Proposing a Federailsm Amendment By Threatening a Constitutional Convention

by Sal on April 23, 2009

in Law,Politics

Randy Barnett, a Constitutional Law Professor at Georgetown, had an interesting article in the Wall Street Journal that proposed a Federalism amendment to the Constitution, which would, among other things, repeal the 16th amendment (providing for the income tax) and require congress to preform only such functions that are enumerated in the Constitution.   Understanding that such an amendment would not pass in the halls of Congress, he proposes a method by which the states could pressure congress into proposing this amendment.

Barnett points out that the states have the power to petition Congress for a Constitutional Convention to propose amendments.  For this to happen, 2/3 of the states need to petition congress, at which point Congress will have no choice.  The problem of a Constitutional Convention is that it does not have boundaries, so there  is no telling what would come out of it.  What Barnett argues is that the fear of such an unpredictable convention could be used by the states to pressure Congress to propose such an amendment.

There is precedent for this.  Such a threat was used back in the early 20th century to pressure the Senate to pass the 17th amendment that provided for the direct election of senators.  While it may be far-fetched, stranger things have happened in the history of our Republic, and with the outrage being expressed at the Tea Parties, along with a movement underway by several states to reassert the 10th amendment (including the recent high-profile example of Gov.

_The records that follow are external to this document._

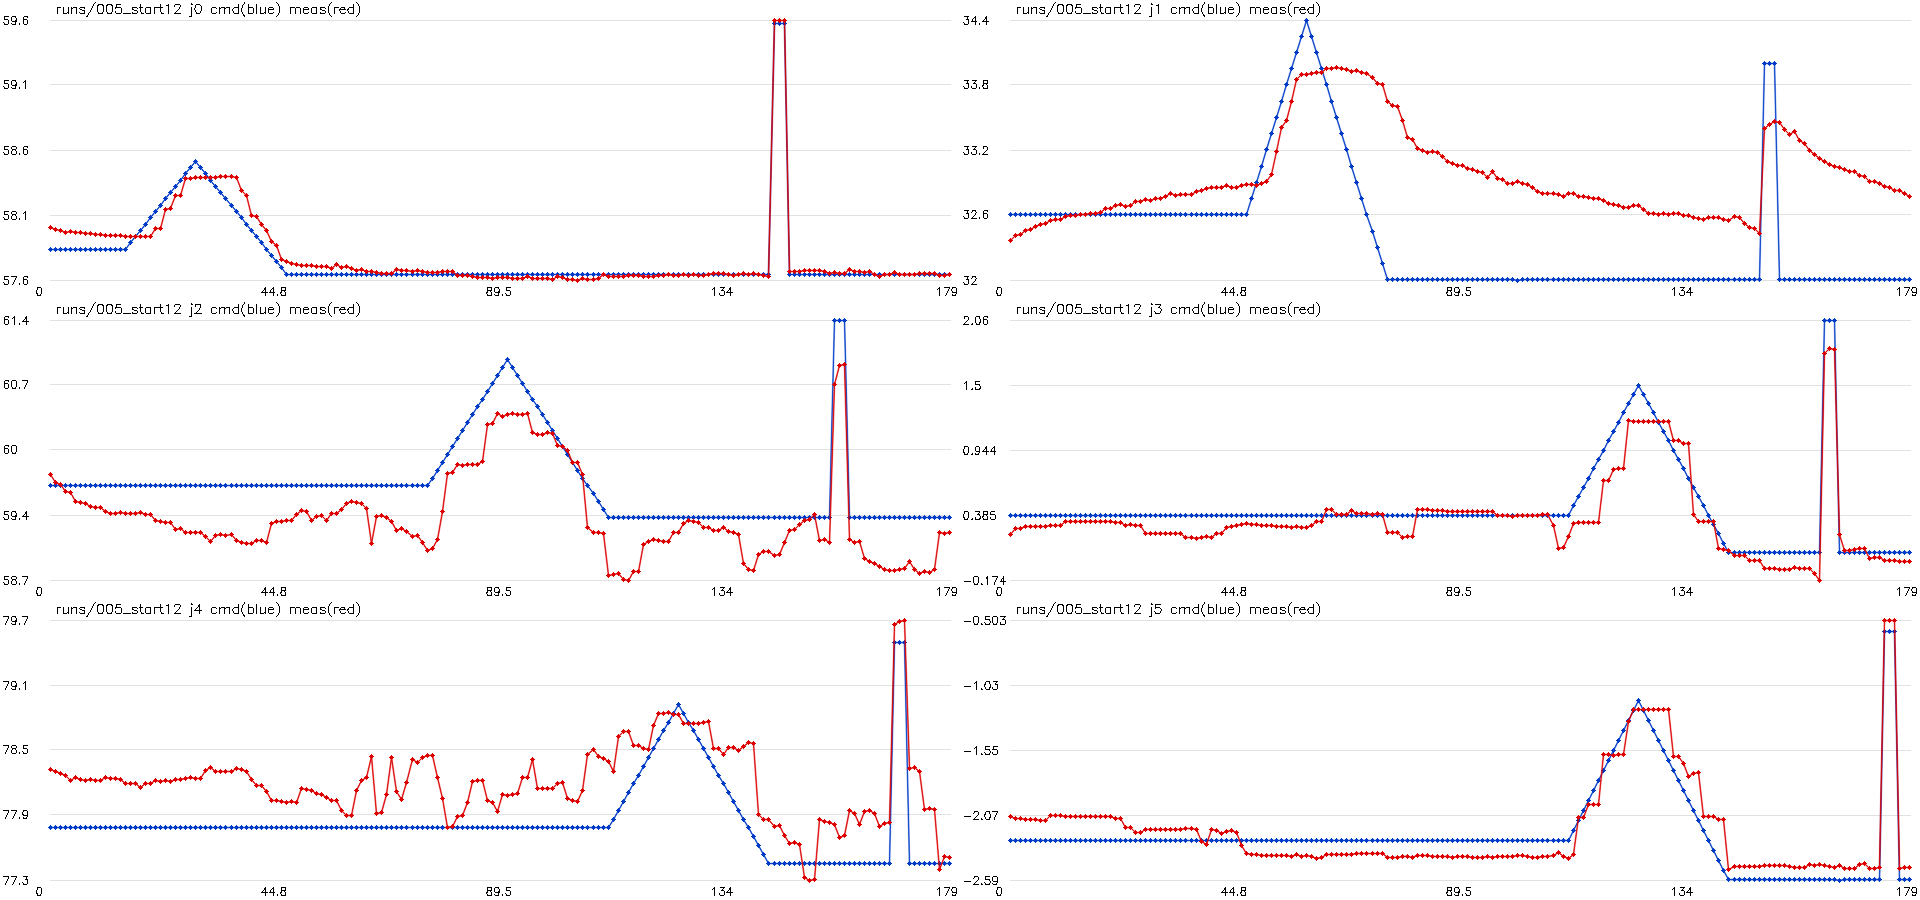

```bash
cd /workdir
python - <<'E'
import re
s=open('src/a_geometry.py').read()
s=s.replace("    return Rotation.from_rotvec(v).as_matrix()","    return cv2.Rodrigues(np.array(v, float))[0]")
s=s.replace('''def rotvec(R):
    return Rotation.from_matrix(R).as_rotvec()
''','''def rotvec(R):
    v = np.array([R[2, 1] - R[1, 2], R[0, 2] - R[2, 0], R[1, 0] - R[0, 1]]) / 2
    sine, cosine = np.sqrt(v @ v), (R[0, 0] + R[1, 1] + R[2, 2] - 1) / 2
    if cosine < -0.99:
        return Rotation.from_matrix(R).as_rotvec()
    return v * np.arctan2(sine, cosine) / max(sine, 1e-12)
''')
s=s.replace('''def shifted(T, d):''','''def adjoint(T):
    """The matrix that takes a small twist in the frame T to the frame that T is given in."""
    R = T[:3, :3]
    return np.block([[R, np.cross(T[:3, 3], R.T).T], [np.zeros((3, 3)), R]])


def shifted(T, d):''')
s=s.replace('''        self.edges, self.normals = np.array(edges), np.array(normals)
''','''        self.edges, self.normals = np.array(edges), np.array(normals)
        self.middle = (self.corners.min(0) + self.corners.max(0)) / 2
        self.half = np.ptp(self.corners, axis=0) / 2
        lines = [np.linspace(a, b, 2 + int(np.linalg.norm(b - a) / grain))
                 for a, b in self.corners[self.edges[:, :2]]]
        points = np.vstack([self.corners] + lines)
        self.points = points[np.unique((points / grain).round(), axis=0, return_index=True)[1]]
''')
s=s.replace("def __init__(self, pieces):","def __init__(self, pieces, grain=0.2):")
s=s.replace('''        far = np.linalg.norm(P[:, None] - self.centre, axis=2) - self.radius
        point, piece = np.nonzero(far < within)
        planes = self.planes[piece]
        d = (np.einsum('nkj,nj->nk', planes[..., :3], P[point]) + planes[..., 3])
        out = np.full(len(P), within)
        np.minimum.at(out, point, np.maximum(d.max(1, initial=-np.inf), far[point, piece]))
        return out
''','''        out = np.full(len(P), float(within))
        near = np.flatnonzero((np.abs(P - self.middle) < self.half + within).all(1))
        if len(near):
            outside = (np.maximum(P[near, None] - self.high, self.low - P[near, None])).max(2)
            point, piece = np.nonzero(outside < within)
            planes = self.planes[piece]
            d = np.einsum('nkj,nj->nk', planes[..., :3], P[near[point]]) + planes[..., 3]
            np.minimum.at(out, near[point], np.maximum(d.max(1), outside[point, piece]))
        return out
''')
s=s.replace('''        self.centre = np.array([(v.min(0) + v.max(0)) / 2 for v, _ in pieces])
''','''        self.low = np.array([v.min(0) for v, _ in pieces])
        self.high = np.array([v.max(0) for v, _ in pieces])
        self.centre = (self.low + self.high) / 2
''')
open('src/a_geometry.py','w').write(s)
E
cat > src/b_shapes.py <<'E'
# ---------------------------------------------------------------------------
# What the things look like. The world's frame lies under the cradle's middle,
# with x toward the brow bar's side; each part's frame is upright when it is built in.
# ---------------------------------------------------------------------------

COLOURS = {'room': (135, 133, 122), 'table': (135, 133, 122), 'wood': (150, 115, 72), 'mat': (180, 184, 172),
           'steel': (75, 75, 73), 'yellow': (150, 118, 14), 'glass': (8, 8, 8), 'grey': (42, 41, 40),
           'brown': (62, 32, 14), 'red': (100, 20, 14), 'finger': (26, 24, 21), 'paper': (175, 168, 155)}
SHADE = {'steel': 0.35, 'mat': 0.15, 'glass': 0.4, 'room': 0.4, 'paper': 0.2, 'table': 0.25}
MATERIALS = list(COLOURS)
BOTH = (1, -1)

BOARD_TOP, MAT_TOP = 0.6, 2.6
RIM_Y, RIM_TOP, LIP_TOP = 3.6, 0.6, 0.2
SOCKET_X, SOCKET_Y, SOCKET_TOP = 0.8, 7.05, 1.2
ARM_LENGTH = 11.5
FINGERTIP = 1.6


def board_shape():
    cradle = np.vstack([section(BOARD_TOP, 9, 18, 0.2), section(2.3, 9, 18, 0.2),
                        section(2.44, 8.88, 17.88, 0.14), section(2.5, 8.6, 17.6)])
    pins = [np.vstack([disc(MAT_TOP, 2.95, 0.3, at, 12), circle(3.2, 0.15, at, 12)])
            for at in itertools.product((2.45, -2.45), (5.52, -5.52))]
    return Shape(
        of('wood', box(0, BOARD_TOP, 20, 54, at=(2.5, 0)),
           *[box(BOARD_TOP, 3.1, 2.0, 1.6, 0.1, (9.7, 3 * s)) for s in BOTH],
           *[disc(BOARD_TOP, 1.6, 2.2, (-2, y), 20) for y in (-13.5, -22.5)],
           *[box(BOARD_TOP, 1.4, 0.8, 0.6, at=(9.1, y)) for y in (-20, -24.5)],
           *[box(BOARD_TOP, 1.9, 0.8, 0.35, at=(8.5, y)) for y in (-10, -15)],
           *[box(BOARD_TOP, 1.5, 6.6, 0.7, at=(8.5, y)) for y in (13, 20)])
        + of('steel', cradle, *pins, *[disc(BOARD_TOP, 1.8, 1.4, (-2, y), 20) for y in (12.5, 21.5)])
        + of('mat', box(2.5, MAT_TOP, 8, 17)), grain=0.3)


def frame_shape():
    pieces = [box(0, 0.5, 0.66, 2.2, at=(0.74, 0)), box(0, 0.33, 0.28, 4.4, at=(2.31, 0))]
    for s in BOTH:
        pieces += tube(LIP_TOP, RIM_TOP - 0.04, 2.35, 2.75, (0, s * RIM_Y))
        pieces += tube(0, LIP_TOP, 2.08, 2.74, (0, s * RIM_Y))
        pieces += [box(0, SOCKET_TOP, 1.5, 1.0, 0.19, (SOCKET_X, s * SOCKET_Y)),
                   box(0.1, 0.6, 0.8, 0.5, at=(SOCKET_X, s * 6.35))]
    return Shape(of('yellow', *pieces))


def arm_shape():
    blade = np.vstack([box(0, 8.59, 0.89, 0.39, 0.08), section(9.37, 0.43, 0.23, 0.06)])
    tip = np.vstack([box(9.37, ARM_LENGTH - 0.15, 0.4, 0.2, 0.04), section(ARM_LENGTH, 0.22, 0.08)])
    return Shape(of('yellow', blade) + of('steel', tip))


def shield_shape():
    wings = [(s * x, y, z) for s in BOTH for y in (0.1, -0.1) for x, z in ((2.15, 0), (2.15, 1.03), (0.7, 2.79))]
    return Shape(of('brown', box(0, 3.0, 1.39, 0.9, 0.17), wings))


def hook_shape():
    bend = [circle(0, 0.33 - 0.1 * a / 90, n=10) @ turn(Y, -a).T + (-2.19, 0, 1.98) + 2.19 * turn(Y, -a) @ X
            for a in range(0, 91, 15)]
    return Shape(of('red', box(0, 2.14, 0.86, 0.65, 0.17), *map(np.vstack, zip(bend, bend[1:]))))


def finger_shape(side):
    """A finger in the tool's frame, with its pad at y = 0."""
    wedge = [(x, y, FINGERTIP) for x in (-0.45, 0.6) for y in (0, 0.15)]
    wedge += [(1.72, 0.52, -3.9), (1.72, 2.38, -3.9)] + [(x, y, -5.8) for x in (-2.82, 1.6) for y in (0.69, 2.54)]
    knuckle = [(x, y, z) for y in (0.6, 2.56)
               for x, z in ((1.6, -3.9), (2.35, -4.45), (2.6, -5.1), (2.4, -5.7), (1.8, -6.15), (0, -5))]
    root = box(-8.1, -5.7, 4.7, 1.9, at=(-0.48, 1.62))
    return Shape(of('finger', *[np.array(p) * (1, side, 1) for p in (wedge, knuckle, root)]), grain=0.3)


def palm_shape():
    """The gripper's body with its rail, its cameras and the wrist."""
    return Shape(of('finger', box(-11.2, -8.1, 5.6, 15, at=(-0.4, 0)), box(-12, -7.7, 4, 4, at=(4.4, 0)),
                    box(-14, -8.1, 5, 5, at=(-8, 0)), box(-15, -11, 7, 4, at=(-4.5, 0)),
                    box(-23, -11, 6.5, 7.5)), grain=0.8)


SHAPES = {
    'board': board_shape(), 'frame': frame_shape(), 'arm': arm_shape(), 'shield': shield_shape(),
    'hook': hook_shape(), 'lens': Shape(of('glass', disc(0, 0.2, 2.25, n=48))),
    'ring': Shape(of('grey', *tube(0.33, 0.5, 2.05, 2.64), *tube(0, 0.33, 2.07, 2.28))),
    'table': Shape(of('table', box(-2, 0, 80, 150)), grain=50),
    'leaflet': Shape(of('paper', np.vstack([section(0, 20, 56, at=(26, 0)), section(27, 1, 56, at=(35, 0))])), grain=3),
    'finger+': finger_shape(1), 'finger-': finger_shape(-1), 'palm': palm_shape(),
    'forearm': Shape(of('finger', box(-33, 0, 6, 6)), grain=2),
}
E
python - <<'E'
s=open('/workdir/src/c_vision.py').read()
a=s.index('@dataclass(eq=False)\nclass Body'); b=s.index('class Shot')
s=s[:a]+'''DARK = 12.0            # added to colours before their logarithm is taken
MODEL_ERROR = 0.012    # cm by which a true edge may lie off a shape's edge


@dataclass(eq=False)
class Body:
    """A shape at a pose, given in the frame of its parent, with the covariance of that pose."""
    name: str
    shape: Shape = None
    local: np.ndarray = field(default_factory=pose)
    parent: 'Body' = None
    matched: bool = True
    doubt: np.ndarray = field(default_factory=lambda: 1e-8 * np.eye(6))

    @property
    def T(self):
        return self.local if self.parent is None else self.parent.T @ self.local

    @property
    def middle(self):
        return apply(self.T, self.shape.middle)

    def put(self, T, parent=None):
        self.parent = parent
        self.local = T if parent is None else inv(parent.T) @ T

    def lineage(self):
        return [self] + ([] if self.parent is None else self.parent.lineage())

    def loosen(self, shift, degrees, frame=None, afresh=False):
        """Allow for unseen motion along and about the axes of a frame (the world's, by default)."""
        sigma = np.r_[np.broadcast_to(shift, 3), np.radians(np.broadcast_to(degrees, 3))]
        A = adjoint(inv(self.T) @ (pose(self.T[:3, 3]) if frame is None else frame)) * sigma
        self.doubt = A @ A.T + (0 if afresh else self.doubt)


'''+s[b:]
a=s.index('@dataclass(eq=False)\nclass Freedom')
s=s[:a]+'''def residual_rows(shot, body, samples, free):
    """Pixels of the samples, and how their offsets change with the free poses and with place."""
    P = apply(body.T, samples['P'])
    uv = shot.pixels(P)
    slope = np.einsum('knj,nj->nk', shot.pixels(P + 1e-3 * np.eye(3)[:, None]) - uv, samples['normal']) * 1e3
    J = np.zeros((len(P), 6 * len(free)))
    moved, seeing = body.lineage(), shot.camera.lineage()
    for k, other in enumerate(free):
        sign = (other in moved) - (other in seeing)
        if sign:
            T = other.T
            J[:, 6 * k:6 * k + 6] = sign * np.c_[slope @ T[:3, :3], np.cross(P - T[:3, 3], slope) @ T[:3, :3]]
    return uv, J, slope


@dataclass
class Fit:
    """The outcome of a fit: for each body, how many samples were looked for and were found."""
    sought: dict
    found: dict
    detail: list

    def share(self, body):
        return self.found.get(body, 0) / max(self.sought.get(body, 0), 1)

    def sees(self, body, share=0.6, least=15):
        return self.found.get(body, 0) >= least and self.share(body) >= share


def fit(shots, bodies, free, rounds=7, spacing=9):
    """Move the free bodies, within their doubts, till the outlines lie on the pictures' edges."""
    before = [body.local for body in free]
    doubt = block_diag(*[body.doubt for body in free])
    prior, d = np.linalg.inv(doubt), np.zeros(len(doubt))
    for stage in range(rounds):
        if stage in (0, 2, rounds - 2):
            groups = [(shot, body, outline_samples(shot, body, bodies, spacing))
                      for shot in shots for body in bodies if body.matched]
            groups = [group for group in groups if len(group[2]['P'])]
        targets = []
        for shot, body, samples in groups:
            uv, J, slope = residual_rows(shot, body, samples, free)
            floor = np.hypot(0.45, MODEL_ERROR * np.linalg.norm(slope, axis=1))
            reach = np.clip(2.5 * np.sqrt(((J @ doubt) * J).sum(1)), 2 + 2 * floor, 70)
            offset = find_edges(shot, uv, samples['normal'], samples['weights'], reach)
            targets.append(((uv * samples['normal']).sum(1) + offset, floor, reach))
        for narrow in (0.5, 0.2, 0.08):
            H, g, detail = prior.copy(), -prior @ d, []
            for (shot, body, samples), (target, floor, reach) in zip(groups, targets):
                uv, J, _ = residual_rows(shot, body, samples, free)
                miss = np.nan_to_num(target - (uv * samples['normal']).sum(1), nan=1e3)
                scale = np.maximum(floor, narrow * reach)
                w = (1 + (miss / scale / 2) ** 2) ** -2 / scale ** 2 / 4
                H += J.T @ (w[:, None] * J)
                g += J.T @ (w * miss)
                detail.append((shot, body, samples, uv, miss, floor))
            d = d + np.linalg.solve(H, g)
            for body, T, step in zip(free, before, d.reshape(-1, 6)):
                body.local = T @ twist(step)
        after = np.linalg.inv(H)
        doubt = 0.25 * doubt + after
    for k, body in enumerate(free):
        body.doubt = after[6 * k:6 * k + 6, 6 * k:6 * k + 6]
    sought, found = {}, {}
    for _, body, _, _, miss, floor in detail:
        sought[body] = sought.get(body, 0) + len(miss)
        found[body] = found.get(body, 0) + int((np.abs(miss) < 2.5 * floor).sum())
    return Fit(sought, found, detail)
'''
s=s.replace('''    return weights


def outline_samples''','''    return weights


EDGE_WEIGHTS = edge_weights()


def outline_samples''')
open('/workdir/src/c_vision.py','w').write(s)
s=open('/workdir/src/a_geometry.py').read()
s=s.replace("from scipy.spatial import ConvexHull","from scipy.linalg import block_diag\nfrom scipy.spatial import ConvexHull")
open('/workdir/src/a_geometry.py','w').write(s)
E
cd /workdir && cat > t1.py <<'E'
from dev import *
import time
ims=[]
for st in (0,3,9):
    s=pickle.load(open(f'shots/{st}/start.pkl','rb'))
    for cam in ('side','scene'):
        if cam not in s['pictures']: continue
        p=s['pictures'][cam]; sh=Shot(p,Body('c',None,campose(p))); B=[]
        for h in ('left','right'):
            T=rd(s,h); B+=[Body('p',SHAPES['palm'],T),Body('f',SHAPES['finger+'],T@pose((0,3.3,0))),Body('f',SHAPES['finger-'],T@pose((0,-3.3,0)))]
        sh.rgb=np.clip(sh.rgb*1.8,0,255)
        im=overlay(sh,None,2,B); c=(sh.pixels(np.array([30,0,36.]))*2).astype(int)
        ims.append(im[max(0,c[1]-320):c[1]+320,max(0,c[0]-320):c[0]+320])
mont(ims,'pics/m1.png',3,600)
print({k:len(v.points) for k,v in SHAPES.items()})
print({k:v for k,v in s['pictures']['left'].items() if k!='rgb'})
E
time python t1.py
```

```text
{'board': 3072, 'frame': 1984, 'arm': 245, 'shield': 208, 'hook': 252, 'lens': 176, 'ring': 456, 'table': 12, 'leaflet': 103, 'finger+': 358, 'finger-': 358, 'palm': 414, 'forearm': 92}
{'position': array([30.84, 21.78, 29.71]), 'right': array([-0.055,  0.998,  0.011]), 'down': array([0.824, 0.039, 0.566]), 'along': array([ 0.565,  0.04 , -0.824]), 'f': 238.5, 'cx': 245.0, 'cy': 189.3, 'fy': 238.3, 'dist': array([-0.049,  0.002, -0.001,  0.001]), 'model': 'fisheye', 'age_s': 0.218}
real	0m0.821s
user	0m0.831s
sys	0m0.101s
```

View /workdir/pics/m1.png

Perry (R-TX)), the possibility of the States flexing their muscles is not out of  the question.  While I don’t agree with all of the wording of the amendment, a clarifying federalism amendment that codified the original intent in plain, clear language with little ambiguity and the hindsight of modern jurisprudence would be a good thing, and a worthy goal to restoring the proper balance between the Federal government and the various states.

{ 4 comments… read them below or add one }

Tammy April 23, 2009 at 2:09 pm

This congress would love a con con. The outcome would likely change America in such a way that nobody could even imagine.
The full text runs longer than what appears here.